My Soulmate and I have known each other since we were 16. We had interregnums in our relationship until we were 21 but have been together ever since. But during one of those early schisms George Michael released ‘Careless Whisper’ and wherever I was and who ever I was with, I’d have to leave immediately because I didn’t want them to see me cry , or explain why. I still shudder when I hear it.

Music is so incredibly powerful and wonderful.

I’m fortunate to have friends who are similarly very dedicated to it. My friend Baz regularly rings me or messages me and simply says, “Three Arena, Wednesday, 8pm.” And I go, sometimes not even knowing who or what we’re going to. This has led to amazing evenings seeing Nick Cave and The Bad Seeds, Radiohead, Public Service Broadcasting, Sigur Ros, and most recently Boygenius. I buy a tee shirt at every gig, and these now form large and very cool parts of my son Jake, and my daughter Robyn’s wardrobes.

Last year I underwent chemo and a wee operation or two and I listened to the most amazing playlist on Spotify, called SuperJetRobotDinosaurs, and wore a different band tee every visit, took photos and posted them online.
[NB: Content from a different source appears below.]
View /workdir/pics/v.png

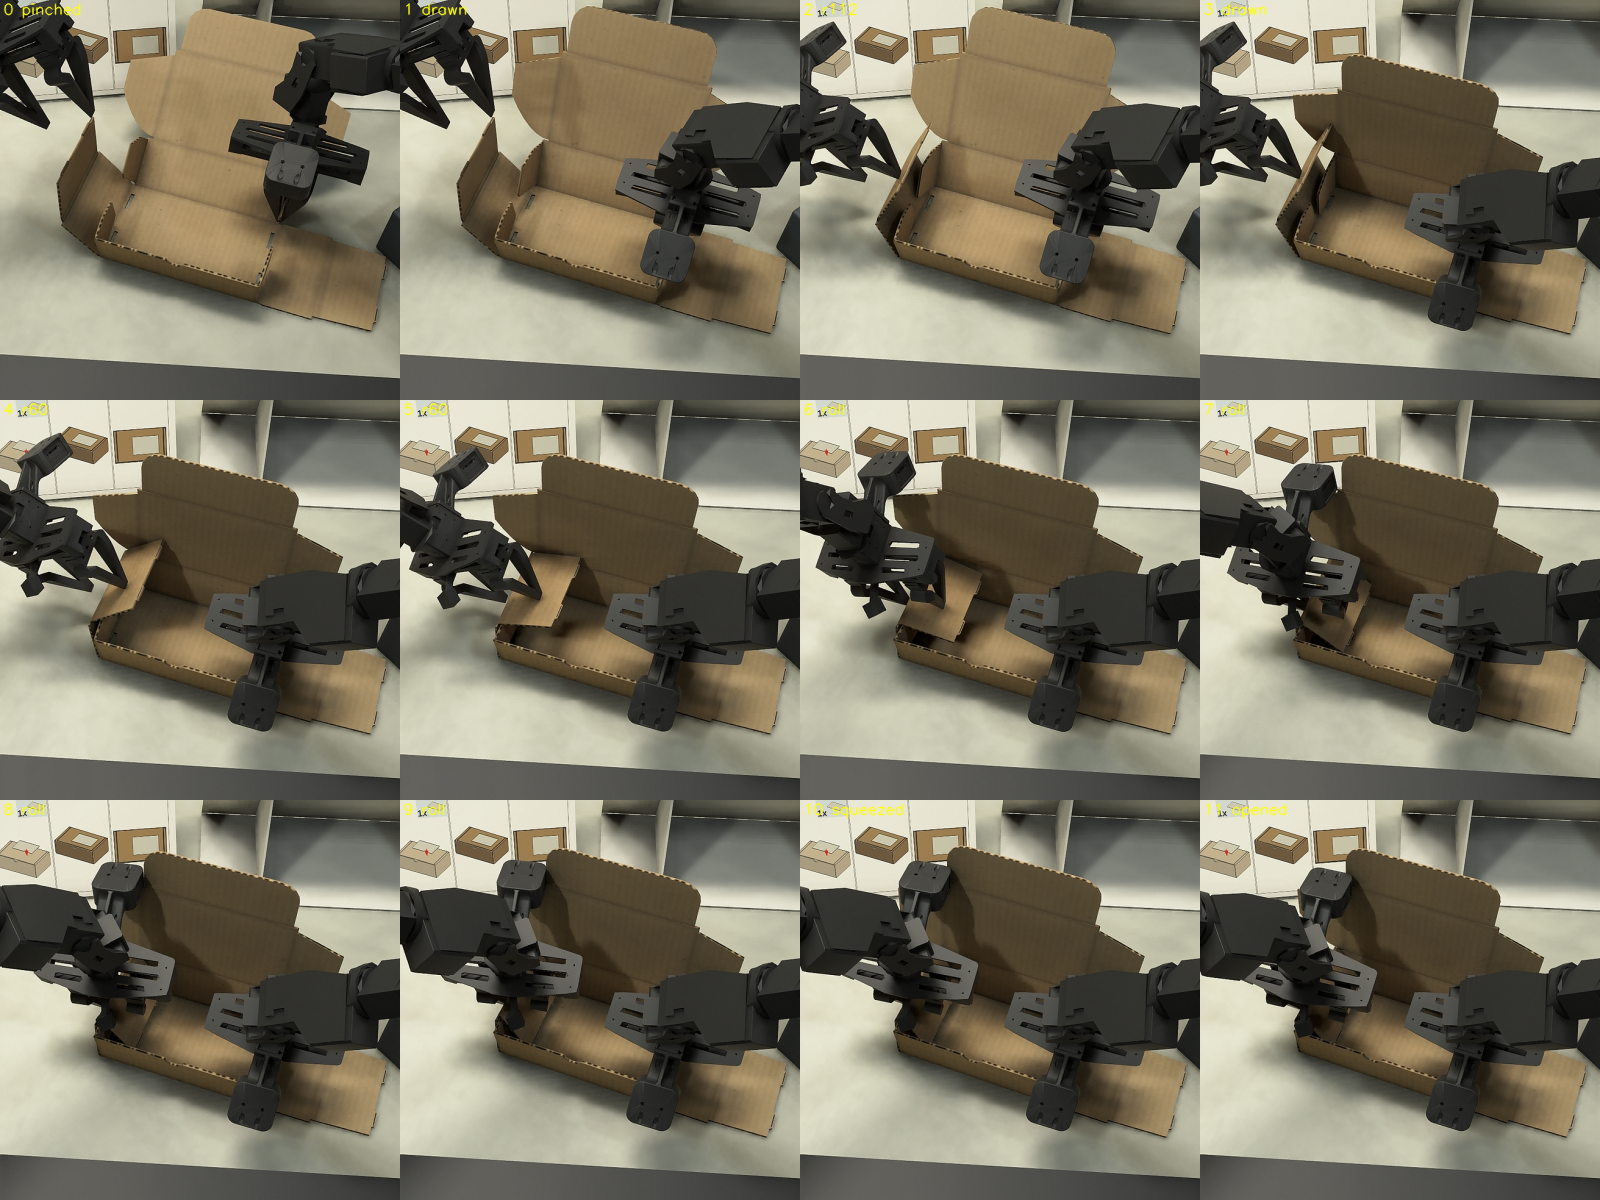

People sent me new tees, concert tickets, and most special of all, their favourite songs for me to listen to. My friend Karl even painted a picture based on some of my favourite songs. It was magic.

Last week I was in Tennesse, where I ended up speaking at Ten x 9 Nashville, about why I hate Nashville, and I wore my Boygenius tee shirt, and in a coffee shop in Knoxville the girl behind the counter said “That is the sickest tee shirt!”, and as she was smiling as she said it, I took this as a compliment and felt about 10 feet tall.

My son Jake garnered a strange notoriety at Galway University for quoting Tom Waits in every one of his English and History papers. And I asked him where his love of Tom Waits came from and he said “You used to play Tom Waits ‘Martha’ all the time in the car.” And I felt irrationally proud of myself.

Our youngest son Elliott says his earliest music memory is my Soulmate ,  his mum, threatening to divorce me if I sang Friendly Fires ‘ Hawaian Air’ ever again.

Five years ago I got ….sorry…Santa got two priceless tickets to see Billie Eilish in London, which he gave to our daughter Robyn. I think I was a bigger Billie fan than she was. She opened the envelope and said “Oh MY God ! Tristan will love this !” Tristan being her boyfriend at the time. So I ended up taking the two of them to London to see Billie while I sat in a pub across the road with my friend Ronan drinking barely tolerable craft beer….a lot of barely tolerable craft beer, so many in fact that Ronan and I had a heated debate with the Uber driver about camels on the way home.

But earlier this month my Soulmate and I went to Electric Picnic in a campervan where we met up with Robyn, and we saw Billie Eilish together. It was magic.

A friend says that my writing  sometimes reminds him of Kurt Vonnegut. Kurt wrote this. I wish I had :

“Music is, to me, proof of the existence of God. It is so extraordinarily full of magic, and in tough times of my life I can listen to music and it makes such a difference.”